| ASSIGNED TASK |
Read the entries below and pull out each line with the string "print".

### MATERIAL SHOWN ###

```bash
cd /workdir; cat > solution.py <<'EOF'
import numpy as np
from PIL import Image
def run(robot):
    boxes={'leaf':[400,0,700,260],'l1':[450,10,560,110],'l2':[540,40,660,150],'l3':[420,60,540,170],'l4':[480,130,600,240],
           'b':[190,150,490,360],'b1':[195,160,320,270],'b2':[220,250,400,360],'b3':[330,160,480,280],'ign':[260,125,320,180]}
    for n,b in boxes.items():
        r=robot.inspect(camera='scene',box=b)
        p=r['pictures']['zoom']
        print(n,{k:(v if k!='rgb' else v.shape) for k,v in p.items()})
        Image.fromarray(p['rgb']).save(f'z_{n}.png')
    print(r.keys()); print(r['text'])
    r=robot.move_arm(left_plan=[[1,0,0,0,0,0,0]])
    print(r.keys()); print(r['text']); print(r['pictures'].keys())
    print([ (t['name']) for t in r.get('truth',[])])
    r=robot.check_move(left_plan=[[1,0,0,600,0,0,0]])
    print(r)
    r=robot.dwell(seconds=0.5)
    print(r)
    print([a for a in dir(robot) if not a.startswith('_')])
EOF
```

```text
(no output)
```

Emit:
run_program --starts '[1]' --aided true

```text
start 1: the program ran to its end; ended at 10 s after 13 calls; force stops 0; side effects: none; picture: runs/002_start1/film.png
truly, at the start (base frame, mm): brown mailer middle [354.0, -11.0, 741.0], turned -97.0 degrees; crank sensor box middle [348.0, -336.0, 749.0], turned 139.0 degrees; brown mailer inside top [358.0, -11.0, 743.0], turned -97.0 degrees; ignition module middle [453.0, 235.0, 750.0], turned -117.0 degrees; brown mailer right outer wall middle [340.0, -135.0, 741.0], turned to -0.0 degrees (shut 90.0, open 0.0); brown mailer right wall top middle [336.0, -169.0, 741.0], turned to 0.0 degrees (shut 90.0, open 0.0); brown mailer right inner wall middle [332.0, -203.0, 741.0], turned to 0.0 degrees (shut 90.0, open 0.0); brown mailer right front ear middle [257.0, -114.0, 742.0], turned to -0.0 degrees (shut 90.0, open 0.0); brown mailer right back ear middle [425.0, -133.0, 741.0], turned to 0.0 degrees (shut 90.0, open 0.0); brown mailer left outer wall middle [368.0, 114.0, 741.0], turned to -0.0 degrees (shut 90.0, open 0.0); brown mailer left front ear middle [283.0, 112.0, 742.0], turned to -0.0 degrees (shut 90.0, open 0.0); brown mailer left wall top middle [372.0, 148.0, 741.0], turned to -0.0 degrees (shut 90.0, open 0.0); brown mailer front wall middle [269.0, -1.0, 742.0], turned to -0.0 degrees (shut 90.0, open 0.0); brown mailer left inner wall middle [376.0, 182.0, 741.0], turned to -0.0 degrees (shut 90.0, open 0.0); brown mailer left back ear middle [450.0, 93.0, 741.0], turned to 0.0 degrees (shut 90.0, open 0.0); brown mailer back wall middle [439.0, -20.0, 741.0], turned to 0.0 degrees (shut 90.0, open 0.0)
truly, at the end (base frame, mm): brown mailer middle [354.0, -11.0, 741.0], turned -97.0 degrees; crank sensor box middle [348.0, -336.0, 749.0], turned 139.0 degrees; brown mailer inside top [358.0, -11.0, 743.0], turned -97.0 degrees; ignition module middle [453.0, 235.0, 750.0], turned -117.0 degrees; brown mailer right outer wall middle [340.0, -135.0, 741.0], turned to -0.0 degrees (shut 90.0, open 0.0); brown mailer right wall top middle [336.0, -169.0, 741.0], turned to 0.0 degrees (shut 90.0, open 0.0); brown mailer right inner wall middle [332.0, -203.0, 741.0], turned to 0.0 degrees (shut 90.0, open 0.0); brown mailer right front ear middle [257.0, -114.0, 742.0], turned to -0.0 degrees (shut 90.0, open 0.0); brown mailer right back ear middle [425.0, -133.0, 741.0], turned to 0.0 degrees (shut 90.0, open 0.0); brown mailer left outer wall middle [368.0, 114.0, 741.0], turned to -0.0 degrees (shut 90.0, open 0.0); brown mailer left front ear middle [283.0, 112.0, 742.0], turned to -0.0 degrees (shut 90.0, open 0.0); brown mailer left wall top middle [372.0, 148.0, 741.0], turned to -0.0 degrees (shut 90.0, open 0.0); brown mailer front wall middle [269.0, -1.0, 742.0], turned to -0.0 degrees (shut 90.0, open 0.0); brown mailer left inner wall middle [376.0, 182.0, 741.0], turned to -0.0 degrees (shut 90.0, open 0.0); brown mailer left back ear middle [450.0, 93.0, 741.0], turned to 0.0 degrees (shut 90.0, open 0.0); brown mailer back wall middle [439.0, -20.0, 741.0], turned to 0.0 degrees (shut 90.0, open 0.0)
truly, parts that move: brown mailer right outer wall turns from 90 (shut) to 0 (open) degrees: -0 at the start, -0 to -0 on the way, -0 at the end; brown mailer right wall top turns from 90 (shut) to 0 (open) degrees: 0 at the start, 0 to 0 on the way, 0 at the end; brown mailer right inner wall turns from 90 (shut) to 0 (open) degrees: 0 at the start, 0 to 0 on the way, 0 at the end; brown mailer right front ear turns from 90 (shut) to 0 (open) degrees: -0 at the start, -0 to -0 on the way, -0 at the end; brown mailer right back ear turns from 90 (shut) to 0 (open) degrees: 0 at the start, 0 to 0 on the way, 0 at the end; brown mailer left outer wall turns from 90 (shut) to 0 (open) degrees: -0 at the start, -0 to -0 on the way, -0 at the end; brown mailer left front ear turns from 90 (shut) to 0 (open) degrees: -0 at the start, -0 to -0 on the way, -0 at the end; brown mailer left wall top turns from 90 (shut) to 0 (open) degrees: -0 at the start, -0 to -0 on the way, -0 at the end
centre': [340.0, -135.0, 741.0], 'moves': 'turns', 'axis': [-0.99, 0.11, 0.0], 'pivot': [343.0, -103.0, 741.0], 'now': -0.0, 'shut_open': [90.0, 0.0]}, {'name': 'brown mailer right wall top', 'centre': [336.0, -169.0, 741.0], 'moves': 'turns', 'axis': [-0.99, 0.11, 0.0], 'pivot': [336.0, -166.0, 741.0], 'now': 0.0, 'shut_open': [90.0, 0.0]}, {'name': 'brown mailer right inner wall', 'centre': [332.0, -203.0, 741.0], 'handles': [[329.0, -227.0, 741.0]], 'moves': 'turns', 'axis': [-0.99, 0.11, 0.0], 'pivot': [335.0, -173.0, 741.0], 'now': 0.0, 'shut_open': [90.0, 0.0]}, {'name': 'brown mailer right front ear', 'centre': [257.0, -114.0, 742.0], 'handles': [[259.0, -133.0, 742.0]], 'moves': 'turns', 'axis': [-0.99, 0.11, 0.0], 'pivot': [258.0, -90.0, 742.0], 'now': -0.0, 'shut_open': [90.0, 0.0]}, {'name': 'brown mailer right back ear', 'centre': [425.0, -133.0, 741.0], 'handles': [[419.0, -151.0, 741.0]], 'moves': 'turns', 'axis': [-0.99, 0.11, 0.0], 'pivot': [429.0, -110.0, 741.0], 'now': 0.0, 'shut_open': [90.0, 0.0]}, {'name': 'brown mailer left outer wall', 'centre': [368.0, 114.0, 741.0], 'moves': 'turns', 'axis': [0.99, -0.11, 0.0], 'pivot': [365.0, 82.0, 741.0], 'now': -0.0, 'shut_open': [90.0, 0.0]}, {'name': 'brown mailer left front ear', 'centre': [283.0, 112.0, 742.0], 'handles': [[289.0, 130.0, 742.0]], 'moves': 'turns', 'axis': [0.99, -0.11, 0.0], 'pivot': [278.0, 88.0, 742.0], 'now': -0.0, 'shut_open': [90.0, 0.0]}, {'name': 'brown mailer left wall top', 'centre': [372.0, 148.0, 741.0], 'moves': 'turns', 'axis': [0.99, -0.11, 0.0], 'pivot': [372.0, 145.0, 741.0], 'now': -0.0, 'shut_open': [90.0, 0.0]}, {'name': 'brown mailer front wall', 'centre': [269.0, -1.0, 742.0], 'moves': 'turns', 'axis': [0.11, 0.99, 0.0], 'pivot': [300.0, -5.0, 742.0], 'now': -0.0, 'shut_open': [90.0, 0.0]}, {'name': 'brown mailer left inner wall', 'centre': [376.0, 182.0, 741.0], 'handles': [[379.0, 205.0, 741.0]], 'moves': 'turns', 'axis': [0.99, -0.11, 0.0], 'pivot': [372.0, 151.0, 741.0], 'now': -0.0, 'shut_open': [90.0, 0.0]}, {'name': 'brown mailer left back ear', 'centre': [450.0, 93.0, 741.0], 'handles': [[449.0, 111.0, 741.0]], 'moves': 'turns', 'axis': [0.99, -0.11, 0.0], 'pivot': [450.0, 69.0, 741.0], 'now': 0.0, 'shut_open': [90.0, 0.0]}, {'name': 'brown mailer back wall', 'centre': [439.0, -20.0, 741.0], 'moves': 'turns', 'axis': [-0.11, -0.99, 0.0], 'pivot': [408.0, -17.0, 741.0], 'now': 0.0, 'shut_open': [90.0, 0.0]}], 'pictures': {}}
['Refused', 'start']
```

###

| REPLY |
        print(n,{k:(v if k!='rgb' else v.shape) for k,v in p.items()})
    print(r.keys()); print(r['text'])
    print(r.keys()); print(r['text']); print(r['pictures'].keys())
    print([ (t['name']) for t in r.get('truth',[])])
    print(r)
    print(r)
    print([a for a in dir(robot) if not a.startswith('_')])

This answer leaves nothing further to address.